One thing they talked about, a lot, was local crime. In Nextdoor forums for communities all over the country, this included suspected crime and sightings of “suspicious” characters, leading early critics to say that what the platform really propagated was white fear. After complaints about racial profiling in 2016, the company instituted diversity training for its operations staff and new protocols for posts about crime and safety. But even in 2020, Representative Alexandria Ocasio-Cortez characterized it as an outlet for privileged white people to vent criminal fantasies about their Black and brown neighbors. She tweeted, “@Nextdoor needs to publicly deal w/ their Karen problem.”
A Nextdoor spokesperson said the company enables users to report any posts that they find offensive or discriminatory, which are then reviewed by volunteer community moderators or staff members. In 2021, only 1 percent of posts were reported as hurtful or harmful; about half of these were removed.
When Ms. Chrustic posted about the attack, the first responses were mostly notes of condolence and support. People with dogs posted that they had seen the man in the same area where she was attacked — why weren’t the police arresting him? Donations poured in to offset her veterinary bills.
But gradually, other voices emerged. A vocal minority asked why Park Slope residents, mostly white, were calling for the police to take down a man who appeared to be homeless and emotionally disturbed. Others called the man a “monster,” a “predator” or a “psychopath.” As on other social media platforms, the most ardent voices made the most noise.
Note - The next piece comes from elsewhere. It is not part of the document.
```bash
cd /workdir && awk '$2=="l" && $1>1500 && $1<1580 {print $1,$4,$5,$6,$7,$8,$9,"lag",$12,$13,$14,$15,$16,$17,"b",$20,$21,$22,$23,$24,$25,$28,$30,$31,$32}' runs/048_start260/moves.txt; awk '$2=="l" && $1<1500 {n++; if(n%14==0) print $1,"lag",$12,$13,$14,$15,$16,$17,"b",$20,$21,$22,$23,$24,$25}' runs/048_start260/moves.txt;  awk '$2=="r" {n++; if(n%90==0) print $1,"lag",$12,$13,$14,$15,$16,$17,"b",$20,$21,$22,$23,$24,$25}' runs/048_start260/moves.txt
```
Martin Lofsnes, 52, a dancer and choreographer who moved out of the neighborhood in 2020, came across the conversation while trying to sell some stuff and was appalled by the vitriol directed at an impoverished man, and by what he called “this vigilante attitude.”
He urged people on the thread to put their emotions aside and consider “400 yrs of systematic racism which has prevented black people from building generational wealth through homeownership resulting in the extreme disparity we see today.” Arresting the man, he wrote, would solve none of that.
With all the affluence in Park Slope, he posted, maybe critics should raise money to help the man, not throw him to the lethal jail system, from which he would most likely emerge more dangerous, or not emerge at all.